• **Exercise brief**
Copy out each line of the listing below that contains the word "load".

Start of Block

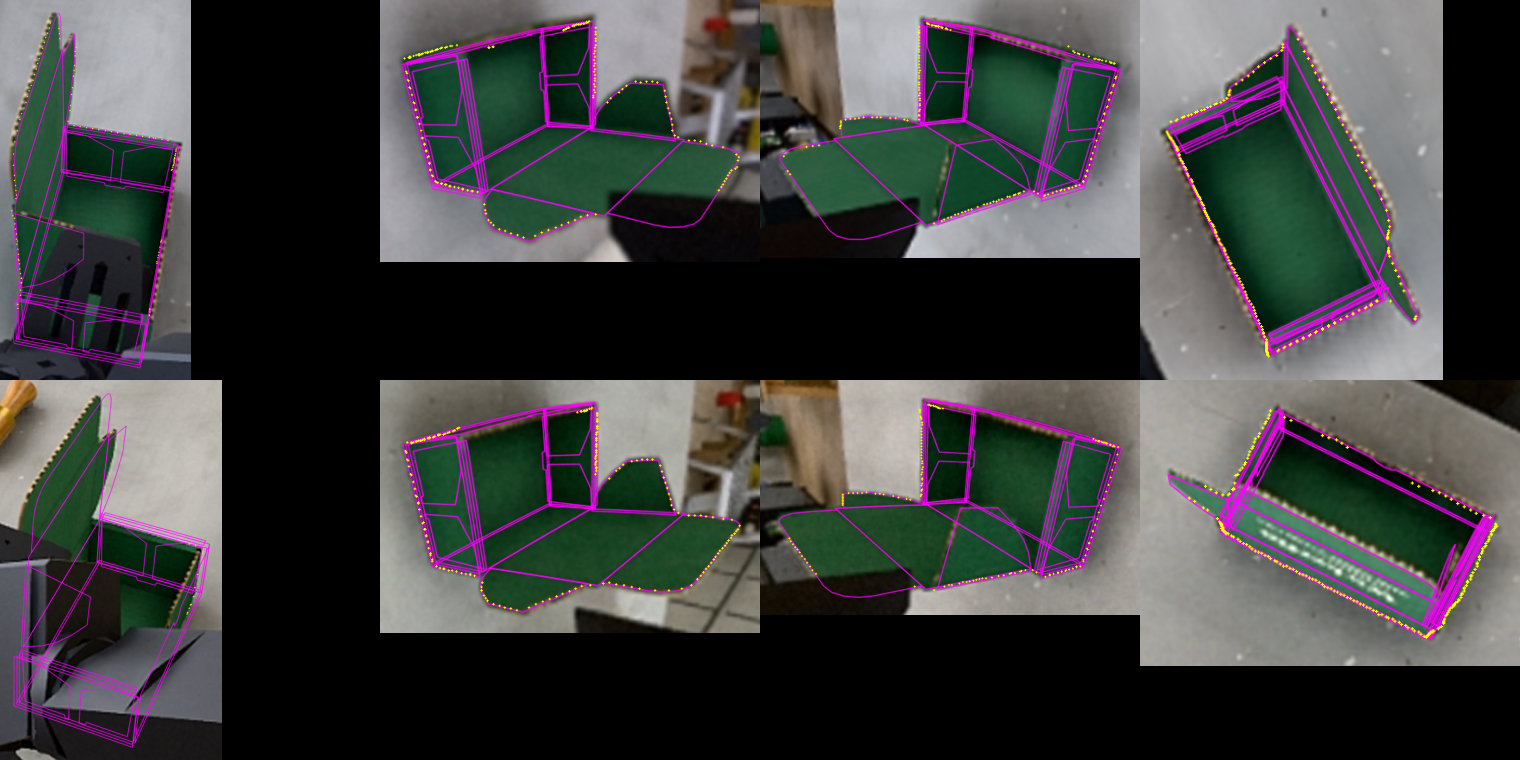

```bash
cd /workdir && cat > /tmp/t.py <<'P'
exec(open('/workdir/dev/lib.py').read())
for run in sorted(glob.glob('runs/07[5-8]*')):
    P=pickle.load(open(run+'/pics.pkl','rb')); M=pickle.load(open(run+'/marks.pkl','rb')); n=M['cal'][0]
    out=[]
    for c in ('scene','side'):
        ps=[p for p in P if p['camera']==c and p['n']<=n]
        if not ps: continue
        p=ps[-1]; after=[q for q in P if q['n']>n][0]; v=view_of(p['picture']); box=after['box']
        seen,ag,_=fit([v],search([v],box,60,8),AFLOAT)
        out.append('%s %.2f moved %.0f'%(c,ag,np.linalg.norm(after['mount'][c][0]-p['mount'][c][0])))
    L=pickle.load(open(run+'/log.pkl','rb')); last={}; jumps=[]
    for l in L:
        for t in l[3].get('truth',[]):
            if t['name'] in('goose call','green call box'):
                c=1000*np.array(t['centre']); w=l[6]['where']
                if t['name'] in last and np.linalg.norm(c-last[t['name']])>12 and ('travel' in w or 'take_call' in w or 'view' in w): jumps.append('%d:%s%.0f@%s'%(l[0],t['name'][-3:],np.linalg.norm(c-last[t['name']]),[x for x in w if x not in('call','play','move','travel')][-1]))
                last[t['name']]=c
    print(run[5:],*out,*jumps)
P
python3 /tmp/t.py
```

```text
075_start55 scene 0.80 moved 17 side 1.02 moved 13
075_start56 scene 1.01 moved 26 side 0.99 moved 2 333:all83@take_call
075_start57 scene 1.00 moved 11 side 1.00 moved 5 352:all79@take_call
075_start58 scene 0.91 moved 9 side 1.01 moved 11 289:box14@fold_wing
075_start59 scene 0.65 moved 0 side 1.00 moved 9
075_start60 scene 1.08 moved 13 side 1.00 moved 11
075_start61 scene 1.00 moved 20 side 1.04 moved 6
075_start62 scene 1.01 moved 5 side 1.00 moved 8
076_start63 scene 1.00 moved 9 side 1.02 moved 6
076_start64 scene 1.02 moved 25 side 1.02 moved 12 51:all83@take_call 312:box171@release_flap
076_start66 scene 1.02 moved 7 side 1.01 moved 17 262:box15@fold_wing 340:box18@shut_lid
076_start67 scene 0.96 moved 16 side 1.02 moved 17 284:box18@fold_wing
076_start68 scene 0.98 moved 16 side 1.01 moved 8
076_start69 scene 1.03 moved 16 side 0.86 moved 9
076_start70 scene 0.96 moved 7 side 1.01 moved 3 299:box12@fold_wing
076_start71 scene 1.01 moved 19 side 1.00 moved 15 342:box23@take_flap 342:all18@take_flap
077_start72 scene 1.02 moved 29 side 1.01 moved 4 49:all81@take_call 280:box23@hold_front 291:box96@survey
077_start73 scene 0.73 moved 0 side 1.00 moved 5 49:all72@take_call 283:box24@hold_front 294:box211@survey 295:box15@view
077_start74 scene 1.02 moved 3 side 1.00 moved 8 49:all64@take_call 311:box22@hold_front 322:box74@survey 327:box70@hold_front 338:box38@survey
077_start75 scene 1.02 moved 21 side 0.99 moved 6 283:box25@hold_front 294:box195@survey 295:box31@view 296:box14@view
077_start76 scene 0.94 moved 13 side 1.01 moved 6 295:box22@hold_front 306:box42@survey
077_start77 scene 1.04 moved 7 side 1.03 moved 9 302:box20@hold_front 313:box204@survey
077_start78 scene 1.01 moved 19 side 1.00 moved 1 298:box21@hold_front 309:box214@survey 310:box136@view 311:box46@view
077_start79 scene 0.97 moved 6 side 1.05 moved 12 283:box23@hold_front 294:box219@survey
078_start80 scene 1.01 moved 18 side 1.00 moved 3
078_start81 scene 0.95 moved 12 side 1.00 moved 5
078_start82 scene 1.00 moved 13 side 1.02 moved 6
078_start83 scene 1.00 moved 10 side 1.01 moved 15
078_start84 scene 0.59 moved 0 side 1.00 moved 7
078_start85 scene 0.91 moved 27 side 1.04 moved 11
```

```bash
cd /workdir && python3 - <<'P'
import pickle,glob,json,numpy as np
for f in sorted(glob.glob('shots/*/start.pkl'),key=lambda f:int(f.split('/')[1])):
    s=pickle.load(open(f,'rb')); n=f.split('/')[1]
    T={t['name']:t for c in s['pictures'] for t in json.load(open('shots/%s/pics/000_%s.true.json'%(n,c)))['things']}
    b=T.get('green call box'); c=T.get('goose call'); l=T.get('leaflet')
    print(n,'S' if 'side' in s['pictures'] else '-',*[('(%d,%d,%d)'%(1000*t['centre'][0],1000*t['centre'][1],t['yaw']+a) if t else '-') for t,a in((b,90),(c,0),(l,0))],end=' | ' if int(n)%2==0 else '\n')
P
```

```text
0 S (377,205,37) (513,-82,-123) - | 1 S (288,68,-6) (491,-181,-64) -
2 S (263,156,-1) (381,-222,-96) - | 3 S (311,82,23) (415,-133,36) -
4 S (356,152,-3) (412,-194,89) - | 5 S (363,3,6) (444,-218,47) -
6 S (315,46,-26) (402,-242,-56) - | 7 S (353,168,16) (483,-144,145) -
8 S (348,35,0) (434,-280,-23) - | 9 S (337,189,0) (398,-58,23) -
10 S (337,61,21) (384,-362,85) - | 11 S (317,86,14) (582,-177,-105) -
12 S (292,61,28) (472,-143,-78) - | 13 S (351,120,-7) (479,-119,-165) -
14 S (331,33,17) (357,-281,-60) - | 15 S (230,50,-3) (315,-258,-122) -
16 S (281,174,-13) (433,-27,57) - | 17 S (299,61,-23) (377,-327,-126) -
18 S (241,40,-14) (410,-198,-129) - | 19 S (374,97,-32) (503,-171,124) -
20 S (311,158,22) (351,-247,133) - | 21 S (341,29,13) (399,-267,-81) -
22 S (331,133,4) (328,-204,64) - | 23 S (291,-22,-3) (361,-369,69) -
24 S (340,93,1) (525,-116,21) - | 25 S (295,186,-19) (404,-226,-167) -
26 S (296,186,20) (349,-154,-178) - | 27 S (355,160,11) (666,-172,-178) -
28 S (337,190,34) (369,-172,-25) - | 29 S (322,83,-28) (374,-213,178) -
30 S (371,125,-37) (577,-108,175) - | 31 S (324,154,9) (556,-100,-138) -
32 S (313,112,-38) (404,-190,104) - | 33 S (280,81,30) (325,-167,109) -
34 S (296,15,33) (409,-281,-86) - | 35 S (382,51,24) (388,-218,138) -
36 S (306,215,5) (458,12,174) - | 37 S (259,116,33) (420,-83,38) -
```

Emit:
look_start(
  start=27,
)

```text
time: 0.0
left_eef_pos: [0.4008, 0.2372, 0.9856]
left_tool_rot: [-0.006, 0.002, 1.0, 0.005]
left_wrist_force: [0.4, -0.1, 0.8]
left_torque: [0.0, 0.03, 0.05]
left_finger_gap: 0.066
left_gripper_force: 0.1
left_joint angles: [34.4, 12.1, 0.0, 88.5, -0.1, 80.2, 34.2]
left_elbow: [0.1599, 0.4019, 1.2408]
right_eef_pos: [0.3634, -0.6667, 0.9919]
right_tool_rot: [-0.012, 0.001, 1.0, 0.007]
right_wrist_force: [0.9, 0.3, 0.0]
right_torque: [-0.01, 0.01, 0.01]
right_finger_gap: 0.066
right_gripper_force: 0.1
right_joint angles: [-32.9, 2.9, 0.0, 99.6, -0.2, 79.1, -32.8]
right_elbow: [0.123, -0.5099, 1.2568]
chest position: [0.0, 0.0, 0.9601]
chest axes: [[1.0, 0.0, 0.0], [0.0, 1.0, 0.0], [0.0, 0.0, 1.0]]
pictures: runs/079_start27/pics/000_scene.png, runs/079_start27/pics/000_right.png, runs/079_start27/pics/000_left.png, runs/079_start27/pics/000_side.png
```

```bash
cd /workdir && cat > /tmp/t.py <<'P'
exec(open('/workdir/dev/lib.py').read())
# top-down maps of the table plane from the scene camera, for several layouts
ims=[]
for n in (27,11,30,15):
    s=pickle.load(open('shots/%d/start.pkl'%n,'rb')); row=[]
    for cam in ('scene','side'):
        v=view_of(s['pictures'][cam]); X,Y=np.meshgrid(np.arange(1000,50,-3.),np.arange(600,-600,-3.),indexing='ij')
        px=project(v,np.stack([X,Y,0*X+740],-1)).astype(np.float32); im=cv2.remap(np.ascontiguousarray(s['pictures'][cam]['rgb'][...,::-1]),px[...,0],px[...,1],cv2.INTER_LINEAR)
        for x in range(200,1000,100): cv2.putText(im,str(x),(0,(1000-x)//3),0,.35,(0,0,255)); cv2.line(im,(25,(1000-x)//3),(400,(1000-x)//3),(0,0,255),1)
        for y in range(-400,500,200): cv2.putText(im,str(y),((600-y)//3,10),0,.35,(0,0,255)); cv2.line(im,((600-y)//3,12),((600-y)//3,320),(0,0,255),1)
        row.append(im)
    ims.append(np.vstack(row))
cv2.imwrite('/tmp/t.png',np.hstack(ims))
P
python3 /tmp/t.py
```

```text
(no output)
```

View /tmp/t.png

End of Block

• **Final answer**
    P=pickle.load(open(run+'/pics.pkl','rb')); M=pickle.load(open(run+'/marks.pkl','rb')); n=M['cal'][0]
    L=pickle.load(open(run+'/log.pkl','rb')); last={}; jumps=[]
    s=pickle.load(open(f,'rb')); n=f.split('/')[1]
    T={t['name']:t for c in s['pictures'] for t in json.load(open('shots/%s/pics/000_%s.true.json'%(n,c)))['things']}
    s=pickle.load(open('shots/%d/start.pkl'%n,'rb')); row=[]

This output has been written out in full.